Washington While terrorist bombs were blowing up in the Moscow subway, Washington, D.C., was enjoying a week of unusual peace and quiet. Congress was in recess and the tumult and shouting were blessedly muted.
Newspapers that pursued various members of the House and Senate through their town hall meetings found an oddly mixed reaction, with the accolades and brickbats coming from predictably partisan corners and no consensus about the accomplishments or outrages of this historic session.
It is hard to remember now in the spring of 2010 that less than two years ago, when the country faced the task of electing a new president, the finalists were all members of the U.S. Senate. Barack Obama, Hillary Rodham Clinton and John McCain outdistanced all their rivals, setting the stage for Obama and Joe Biden to become the first all-Senate tandem to win since John Kennedy and Lyndon Johnson. In 2008, no credential worked better for the ultimate position in national leadership than being a member of Congress.
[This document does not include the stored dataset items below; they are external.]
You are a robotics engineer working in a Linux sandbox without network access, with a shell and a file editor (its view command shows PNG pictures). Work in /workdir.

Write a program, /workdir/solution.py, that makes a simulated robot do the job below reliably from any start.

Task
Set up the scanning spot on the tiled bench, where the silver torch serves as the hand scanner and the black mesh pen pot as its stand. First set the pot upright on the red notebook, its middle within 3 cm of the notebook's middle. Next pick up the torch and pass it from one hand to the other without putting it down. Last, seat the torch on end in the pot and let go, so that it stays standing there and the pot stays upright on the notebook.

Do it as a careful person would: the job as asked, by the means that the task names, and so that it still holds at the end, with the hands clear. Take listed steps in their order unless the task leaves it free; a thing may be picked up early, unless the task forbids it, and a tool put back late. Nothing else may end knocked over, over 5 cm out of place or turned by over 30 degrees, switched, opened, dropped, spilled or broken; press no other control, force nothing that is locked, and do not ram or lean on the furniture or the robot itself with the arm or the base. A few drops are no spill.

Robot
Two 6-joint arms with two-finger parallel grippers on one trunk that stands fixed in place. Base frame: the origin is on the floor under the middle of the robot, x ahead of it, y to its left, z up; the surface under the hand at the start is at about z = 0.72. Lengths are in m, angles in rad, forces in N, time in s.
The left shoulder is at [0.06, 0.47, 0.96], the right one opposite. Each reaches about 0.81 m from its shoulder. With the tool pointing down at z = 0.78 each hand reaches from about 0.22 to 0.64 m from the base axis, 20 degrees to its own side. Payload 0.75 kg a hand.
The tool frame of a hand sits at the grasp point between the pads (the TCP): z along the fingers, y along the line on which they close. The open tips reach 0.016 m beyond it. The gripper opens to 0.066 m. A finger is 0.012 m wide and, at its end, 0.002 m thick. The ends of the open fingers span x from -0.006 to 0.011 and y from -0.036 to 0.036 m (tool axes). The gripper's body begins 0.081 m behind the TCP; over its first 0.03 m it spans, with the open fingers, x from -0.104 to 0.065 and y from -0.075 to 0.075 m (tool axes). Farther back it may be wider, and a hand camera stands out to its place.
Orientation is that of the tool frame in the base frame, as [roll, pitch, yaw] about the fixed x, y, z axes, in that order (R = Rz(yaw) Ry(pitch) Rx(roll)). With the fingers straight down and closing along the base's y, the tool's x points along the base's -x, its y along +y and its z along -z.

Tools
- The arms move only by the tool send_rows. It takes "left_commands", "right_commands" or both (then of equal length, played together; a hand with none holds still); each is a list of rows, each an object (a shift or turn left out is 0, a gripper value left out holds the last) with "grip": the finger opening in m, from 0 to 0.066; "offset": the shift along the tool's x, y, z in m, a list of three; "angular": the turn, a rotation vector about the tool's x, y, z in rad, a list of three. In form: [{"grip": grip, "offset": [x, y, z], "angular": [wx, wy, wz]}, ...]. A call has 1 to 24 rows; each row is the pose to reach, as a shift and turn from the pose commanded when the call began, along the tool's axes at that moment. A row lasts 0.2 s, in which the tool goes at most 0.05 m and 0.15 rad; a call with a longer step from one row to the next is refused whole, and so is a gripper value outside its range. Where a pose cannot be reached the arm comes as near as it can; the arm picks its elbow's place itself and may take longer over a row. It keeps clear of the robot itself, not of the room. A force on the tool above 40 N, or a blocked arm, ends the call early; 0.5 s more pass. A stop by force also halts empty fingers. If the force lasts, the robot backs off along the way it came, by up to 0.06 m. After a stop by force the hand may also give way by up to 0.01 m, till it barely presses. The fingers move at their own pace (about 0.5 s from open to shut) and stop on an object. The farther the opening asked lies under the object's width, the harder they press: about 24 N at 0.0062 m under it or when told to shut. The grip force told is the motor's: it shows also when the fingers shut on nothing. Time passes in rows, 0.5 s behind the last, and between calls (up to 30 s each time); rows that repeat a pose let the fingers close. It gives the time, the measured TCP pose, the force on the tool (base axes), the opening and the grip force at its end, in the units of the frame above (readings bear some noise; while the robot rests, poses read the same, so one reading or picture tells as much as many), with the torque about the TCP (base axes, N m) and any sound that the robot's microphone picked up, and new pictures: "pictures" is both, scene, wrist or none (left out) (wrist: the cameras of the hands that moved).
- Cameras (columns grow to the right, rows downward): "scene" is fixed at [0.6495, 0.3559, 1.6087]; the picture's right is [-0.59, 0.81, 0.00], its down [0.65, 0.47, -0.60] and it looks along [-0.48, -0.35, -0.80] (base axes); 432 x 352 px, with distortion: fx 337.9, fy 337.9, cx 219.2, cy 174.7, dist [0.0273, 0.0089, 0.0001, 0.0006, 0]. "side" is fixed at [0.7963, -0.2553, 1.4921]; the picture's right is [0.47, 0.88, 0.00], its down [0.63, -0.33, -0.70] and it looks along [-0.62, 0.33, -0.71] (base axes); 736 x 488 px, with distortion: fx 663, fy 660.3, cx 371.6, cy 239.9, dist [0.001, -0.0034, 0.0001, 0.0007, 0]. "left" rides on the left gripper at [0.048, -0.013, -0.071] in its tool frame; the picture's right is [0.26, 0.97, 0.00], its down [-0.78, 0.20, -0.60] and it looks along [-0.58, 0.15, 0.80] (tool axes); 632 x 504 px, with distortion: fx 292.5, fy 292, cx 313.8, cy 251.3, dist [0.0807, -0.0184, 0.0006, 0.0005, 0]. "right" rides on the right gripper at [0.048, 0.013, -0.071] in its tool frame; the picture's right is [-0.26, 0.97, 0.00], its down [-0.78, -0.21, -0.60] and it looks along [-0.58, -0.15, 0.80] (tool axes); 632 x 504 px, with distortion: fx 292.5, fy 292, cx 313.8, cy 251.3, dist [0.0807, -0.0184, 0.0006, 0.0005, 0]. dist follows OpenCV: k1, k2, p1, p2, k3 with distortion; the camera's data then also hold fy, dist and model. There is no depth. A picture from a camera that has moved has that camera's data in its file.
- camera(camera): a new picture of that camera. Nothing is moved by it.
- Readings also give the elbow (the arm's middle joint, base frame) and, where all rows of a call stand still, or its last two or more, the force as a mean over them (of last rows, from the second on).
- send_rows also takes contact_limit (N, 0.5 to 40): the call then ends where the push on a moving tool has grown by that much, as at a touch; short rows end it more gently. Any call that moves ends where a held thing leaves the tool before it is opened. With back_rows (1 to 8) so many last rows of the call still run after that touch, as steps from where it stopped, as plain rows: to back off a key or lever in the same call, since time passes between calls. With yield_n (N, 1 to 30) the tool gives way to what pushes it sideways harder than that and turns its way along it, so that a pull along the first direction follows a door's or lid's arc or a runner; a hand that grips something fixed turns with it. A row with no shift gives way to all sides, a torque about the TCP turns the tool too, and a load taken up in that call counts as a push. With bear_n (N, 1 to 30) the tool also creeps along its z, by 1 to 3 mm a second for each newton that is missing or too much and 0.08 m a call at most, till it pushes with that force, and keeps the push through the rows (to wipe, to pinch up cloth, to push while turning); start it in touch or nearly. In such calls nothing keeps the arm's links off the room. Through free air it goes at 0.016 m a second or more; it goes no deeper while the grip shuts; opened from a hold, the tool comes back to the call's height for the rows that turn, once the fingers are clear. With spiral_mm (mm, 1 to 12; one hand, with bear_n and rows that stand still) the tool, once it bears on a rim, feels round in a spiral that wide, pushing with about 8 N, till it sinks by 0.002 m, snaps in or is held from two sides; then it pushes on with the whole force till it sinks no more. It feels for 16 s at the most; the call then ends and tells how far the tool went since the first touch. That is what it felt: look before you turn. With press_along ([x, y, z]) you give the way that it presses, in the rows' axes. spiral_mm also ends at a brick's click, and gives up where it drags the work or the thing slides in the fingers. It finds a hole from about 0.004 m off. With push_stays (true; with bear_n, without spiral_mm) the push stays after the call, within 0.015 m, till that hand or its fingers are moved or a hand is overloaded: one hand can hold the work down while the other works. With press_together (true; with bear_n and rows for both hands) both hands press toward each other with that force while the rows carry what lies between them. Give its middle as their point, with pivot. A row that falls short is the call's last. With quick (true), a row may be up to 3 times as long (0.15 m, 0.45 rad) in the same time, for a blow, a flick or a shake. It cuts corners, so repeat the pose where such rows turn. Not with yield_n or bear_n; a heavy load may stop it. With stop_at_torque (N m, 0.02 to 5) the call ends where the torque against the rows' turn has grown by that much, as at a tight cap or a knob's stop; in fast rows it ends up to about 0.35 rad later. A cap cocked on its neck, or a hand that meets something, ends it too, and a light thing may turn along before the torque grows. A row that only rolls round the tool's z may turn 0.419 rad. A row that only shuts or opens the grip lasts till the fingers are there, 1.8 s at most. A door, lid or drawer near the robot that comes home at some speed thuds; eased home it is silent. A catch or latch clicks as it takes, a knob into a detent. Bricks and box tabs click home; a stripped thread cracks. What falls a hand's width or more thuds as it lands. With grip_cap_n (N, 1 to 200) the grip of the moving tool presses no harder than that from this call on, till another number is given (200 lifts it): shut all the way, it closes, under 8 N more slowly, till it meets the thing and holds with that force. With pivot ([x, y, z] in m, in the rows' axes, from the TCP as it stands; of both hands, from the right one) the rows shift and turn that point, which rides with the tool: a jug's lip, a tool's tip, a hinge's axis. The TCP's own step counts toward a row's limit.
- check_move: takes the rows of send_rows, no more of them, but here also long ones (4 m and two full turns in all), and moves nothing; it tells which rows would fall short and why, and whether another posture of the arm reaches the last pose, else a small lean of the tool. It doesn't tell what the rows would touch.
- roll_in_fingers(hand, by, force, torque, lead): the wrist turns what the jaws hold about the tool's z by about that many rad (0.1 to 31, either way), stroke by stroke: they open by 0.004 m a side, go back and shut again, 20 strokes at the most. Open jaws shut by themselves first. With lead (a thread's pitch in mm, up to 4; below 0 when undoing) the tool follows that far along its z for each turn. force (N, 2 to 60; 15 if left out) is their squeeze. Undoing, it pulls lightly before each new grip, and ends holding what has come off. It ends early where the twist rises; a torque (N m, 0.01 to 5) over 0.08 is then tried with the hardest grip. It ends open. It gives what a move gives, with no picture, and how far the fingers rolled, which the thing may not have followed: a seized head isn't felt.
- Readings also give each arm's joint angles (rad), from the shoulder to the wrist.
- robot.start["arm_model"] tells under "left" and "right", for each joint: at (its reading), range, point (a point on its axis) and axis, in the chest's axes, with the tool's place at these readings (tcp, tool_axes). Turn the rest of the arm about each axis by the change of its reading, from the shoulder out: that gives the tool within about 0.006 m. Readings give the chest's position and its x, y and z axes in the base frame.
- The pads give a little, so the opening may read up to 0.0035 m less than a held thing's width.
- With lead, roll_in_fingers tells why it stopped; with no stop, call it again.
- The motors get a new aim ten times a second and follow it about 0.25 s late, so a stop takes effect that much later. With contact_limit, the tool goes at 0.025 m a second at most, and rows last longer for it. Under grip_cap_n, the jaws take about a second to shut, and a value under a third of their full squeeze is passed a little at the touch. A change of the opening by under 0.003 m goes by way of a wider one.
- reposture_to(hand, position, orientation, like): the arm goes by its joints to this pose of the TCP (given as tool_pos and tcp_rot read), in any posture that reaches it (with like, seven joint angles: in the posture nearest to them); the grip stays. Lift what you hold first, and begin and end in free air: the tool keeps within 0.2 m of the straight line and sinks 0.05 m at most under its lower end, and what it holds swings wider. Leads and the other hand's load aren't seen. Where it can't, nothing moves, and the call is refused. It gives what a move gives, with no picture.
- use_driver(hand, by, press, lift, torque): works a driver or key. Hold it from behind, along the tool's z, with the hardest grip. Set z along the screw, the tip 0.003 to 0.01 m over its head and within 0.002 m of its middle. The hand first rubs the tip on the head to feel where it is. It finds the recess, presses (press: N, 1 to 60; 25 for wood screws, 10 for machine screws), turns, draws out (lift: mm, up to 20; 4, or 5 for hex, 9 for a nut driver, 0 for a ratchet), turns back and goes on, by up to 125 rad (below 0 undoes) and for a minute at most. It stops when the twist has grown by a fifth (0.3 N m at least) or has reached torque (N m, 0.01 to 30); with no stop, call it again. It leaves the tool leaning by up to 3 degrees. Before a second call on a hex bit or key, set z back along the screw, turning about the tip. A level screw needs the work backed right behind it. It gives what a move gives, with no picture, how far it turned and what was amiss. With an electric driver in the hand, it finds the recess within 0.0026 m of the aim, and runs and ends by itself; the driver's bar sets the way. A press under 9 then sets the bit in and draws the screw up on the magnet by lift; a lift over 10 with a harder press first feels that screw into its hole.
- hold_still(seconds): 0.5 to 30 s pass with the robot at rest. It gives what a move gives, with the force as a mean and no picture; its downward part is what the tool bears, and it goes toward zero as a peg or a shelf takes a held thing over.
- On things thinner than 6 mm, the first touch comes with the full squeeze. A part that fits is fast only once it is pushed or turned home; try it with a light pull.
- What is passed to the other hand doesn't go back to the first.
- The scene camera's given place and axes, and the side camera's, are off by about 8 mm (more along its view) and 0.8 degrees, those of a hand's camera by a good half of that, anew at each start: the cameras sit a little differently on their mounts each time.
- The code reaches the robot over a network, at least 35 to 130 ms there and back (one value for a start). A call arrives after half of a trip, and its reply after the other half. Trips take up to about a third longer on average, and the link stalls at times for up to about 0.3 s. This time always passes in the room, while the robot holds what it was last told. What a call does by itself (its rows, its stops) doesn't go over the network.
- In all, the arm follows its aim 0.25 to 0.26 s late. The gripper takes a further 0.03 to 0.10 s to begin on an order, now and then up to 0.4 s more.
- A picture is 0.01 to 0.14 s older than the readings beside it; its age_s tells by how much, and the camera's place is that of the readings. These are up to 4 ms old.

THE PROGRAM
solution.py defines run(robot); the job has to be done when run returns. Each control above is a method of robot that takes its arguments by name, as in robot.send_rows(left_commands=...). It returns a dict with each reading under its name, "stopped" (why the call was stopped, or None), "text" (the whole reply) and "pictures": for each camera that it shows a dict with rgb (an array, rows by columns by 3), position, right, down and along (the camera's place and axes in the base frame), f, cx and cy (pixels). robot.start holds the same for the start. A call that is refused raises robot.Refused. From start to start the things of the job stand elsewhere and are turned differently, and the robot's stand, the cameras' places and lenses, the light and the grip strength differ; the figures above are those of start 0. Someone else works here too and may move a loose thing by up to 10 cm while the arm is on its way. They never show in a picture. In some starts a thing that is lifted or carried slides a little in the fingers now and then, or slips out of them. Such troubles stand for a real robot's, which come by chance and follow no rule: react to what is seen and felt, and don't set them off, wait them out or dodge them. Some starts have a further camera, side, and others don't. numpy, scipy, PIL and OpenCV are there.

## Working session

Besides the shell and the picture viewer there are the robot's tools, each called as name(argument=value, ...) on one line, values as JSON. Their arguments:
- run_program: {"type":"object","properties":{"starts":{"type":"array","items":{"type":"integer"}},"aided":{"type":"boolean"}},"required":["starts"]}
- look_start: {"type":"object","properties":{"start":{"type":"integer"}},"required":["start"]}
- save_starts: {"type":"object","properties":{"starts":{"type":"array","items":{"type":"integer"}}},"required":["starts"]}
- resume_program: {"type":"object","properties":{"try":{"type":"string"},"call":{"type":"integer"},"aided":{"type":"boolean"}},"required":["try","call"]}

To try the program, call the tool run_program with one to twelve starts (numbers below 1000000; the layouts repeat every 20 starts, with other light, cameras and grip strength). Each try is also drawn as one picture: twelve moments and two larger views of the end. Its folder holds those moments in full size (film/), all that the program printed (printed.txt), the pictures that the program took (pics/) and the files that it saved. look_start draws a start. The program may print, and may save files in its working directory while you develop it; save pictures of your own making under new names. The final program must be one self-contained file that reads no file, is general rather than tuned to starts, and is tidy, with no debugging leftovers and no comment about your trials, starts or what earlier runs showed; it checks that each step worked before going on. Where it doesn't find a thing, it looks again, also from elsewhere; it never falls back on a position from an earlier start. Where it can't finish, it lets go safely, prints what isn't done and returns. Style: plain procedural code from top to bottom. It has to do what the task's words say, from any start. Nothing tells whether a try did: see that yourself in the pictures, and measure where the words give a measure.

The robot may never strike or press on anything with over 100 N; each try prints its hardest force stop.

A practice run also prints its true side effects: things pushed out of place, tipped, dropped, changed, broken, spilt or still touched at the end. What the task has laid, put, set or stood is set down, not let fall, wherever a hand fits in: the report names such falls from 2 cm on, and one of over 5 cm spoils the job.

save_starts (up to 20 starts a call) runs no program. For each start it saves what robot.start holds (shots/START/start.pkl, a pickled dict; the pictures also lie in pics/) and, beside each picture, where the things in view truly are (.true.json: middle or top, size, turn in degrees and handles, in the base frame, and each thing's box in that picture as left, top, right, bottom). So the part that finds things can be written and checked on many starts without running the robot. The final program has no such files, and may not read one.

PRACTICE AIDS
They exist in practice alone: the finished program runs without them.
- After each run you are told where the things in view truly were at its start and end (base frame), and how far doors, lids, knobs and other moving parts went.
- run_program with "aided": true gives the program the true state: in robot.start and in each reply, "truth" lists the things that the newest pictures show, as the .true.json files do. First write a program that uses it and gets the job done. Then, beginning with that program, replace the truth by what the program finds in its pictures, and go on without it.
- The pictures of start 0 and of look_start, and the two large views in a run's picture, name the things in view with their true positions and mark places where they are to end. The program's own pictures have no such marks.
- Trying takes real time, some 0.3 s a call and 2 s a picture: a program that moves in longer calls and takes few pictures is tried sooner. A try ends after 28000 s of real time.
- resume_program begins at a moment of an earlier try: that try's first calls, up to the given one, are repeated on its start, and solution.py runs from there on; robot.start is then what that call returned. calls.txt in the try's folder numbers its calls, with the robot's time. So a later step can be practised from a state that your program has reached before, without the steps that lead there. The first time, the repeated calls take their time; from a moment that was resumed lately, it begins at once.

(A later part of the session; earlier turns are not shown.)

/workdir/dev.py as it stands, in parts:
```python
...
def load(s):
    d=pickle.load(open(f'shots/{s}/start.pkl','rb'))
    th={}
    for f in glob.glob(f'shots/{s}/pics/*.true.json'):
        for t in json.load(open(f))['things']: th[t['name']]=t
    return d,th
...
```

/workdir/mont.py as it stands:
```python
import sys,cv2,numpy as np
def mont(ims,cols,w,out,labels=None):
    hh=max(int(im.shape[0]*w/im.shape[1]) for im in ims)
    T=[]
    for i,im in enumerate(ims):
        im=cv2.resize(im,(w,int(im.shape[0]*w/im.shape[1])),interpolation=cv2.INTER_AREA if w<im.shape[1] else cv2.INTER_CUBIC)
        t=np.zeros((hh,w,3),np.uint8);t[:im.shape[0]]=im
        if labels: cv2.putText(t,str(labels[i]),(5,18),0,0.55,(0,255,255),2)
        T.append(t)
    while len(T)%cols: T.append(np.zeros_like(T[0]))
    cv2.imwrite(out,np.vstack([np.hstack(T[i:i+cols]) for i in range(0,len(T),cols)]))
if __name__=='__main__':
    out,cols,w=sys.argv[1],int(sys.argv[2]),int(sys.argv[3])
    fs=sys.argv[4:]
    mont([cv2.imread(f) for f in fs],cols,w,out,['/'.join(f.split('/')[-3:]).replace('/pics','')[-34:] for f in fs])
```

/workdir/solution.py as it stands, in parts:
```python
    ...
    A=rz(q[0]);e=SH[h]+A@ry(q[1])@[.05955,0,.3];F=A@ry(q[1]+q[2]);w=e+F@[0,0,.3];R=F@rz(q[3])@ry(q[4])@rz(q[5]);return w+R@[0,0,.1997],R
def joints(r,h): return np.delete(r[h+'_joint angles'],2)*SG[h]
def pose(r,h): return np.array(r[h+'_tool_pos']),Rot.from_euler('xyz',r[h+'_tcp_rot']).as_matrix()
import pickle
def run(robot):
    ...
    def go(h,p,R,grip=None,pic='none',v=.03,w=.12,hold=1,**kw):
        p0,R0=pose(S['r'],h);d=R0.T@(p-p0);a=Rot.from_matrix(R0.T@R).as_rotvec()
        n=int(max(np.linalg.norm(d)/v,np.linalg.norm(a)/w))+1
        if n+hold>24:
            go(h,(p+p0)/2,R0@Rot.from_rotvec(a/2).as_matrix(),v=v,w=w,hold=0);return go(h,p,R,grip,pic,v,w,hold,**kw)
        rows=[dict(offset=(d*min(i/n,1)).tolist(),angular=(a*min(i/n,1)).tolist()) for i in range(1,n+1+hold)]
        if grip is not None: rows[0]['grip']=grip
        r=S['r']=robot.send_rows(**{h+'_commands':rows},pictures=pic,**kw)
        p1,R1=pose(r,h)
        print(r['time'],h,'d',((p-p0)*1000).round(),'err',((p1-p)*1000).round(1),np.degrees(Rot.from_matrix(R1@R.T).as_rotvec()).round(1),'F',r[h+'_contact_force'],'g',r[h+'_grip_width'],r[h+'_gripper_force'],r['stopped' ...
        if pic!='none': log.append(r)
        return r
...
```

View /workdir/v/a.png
Today, most opinion polls agree that fewer than 20 percent of the voters approve of the job Congress is doing. Despite passage of a health care reform bill that will surely win a place in the history books along with an economic stimulus and education aid measures that are large by any measurement, the prestige of the legislative branch has sunk to a historic low.
Why the failing grades? Part of it is the broad public reaction to the spectacle the lawmakers have made of themselves these past 15 months.
Most Republicans I have talked with say they are convinced their outnumbered legislators have done the right thing by denying virtually all their votes to Obama and using every device possible to slow down or derail his agenda.
Most of the Democrats I interviewed are just as certain that the folks in the White House and the speaker’s office were justified in pushing the health care bill ahead to final passage in the face of polls showing most voters were opposed.
But the partisanship on both sides was itself a turnoff to independents. They were the people who had taken Obama seriously when he said he wanted to move Washington beyond the recriminations of the George W. Bush years. Regardless of their views on health care — or the economy or education or anything else — they are turned off by the inability of both parties to overcome their parochial concerns and find agreement on steps to curb the joblessness and debt that are consuming the country.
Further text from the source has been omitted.